Toutes sont aux bords de la mer, auprès de la sablonneuse Pylos.
Leurs habitants abondent en boeufs et en troupeaux. Et, par leurs dons,
ils t'honoreront comme un dieu; et, sous ton sceptre, ils te payeront de
riches tributs. Et il te donnera tout cela si tu déposes ta colère.

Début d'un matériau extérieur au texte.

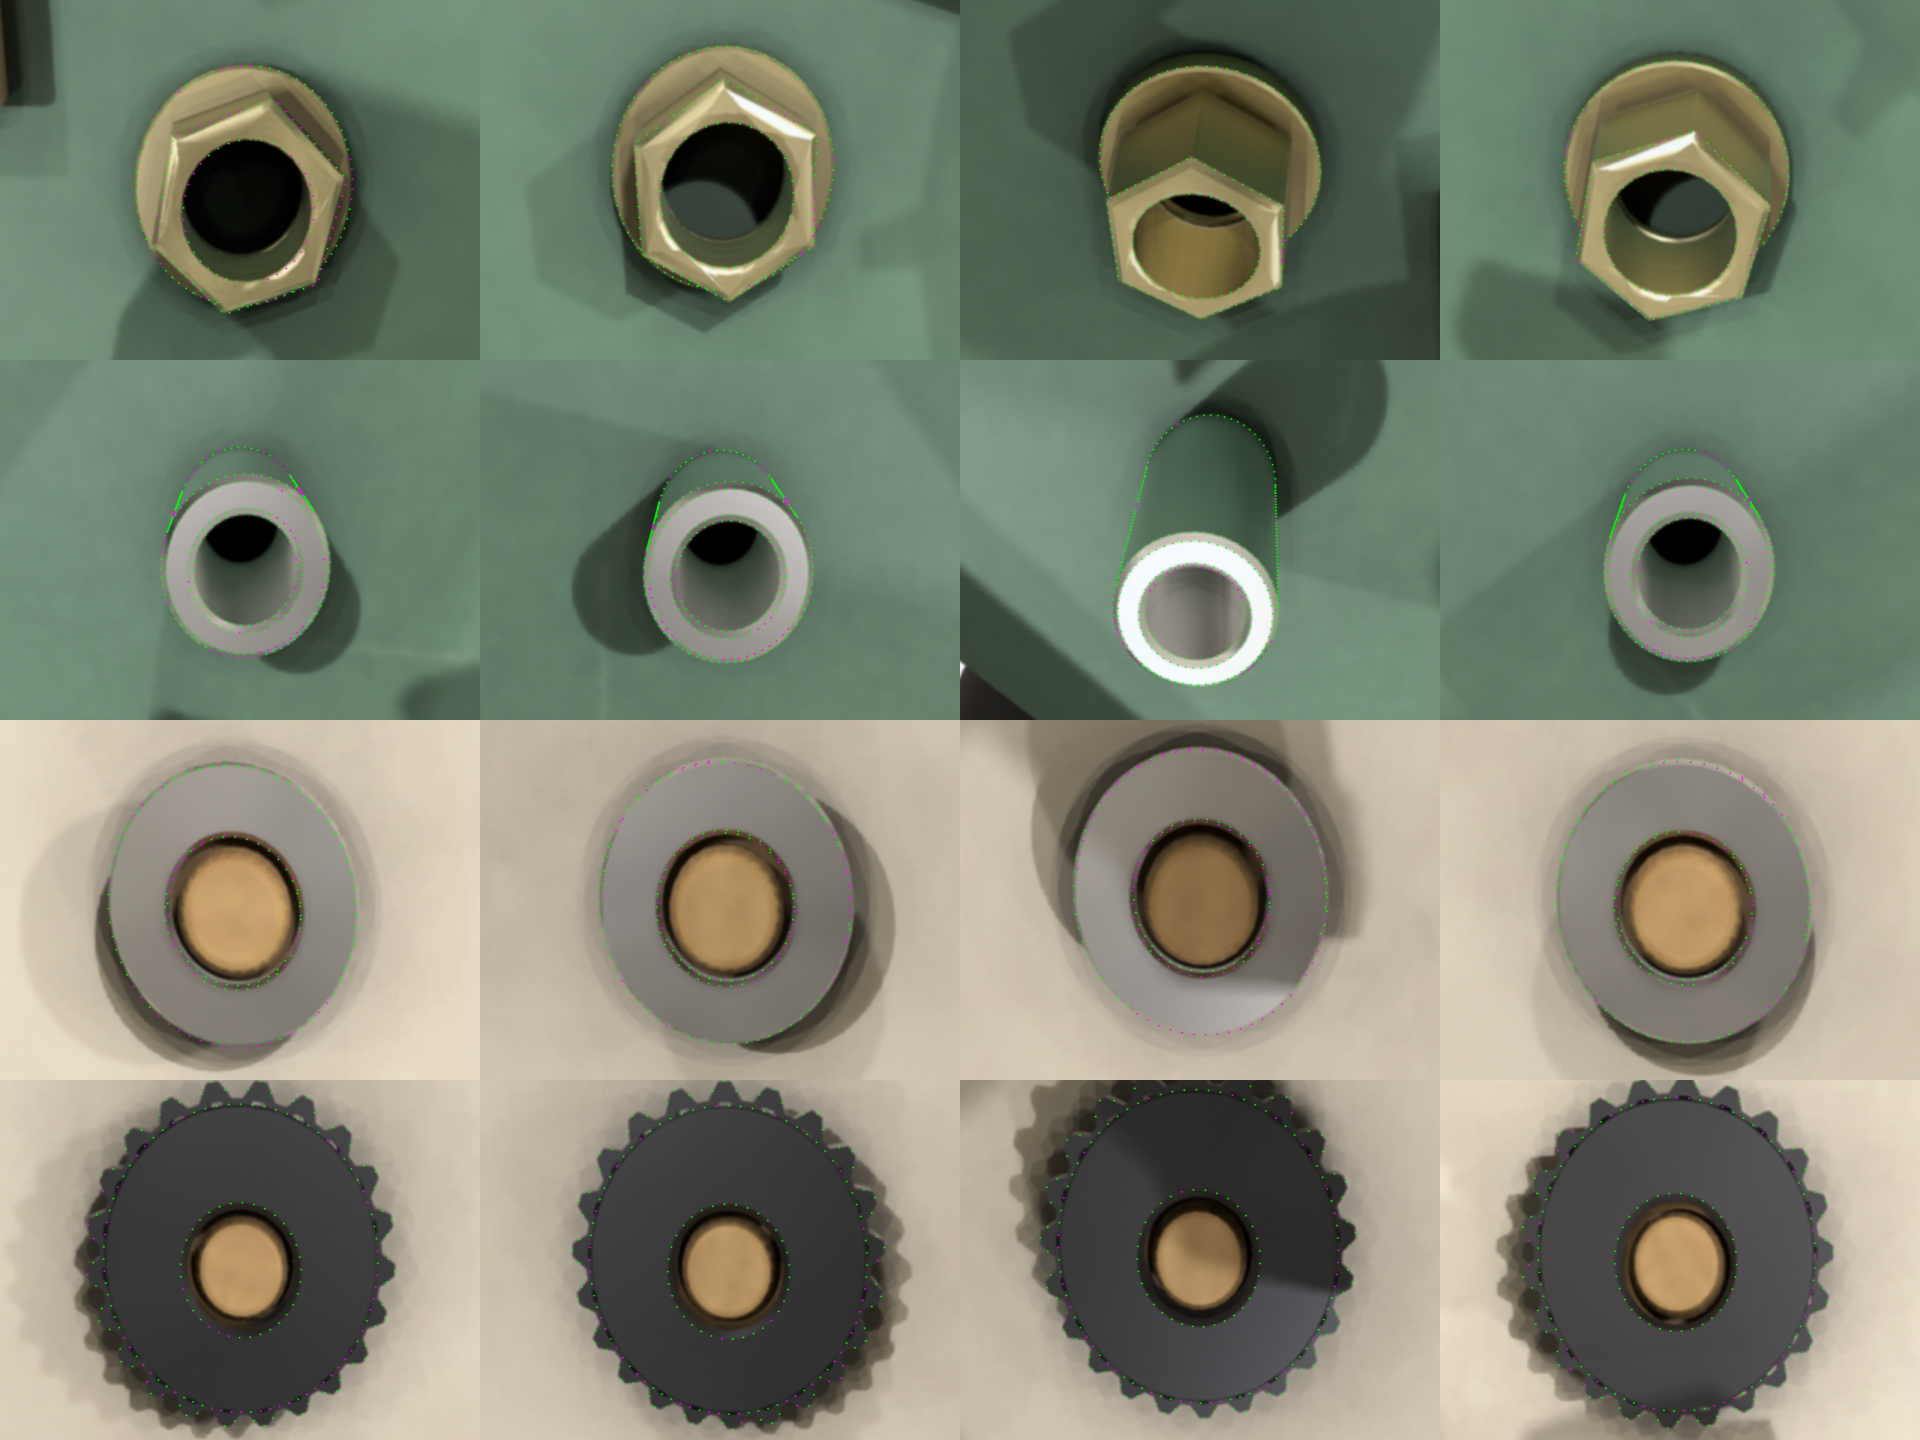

Mais si l'Atréide et ses présents te sont odieux, aie pitié
du moins des Panakhaiens accablés de douleur dans leur camp et qui
t'honoreront comme un dieu. Certes, tu leur devras une grande gloire, et
tu tueras Hektôr qui viendra à ta rencontre et qui se vante
que nul ne peut se comparer à lui de tous les Danaens que les nefs
ont apportés ici.
Et Akhilleus aux pieds rapides lui répondit
:
- Divin Laertiade, très subtil Odysseus,
il faut que je dise clairement ce que j'ai résolu et ce qui s'accomplira,
afin que vous n'insistiez pas tour à tour. Celui qui cache sa pensée
dans son âme et ne dit point la vérité m'est plus odieux
que le seuil d'Aidès. Je dirai donc ce qui me semble préférable.
Ni l'Atréide Agamemnôn, ni les autres Danaens ne me persuaderont,
puisqu'il ne m'a servi à rien de combattre sans relâche les
guerriers ennemis. Celui qui reste au camp et celui qui combat avec courage
ont une même part. Le lâche et le brave remportent le même
honneur, et l'homme oisif est tué comme celui qui agit. Rien ne
m'est resté d'avoir souffert des maux sans nombre et d'avoir exposé
mon âme en combattant. Comme l'oiseau qui porte à ses petits
sans plume la nourriture qu'il a ramassée et dont il n'a rien gardé
pour lui- même, j'ai passé sans sommeil d'innombrables nuits,
j'ai lutté contre les hommes pendant des journées sanglantes,
pour la cause de vos femmes; j'ai dévasté, à l'aide
de mes nefs, douze villes, demeures des hommes; sur terre, j'en ai pris
onze autour de la fertile Ilios; j'ai rapporté de toutes ces villes
mille choses précieuses et superbes, et j'ai tout donné à
l'Atréide Agamemnôn, tandis qu'assis auprès des nefs
rapides, il n'en distribuait qu'une moindre part aux rois et aux chefs
et se réservait la plus grande. Du moins ceux-ci ont gardé
ce qu'il leur a donné; mais, de tous les Akhaiens, à moi
seul il m'a enlevé ma récompense! Qu'il se réjouisse
donc de cette femme et qu'il en jouisse! Pourquoi les Argiens combattent-ils
les Troiens? Pourquoi les Atréides ont-ils conduit ici cette nombreuse
armée? N'est-ce point pour la cause de Hélénè
à la belle chevelure? Sont-ils les seuls de tous les hommes qui
aiment leurs femmes? Tout homme sage et bon aime la sienne et en prend
soin. Et moi aussi, j'aimais celle-ci dans mon coeur, bien que captive.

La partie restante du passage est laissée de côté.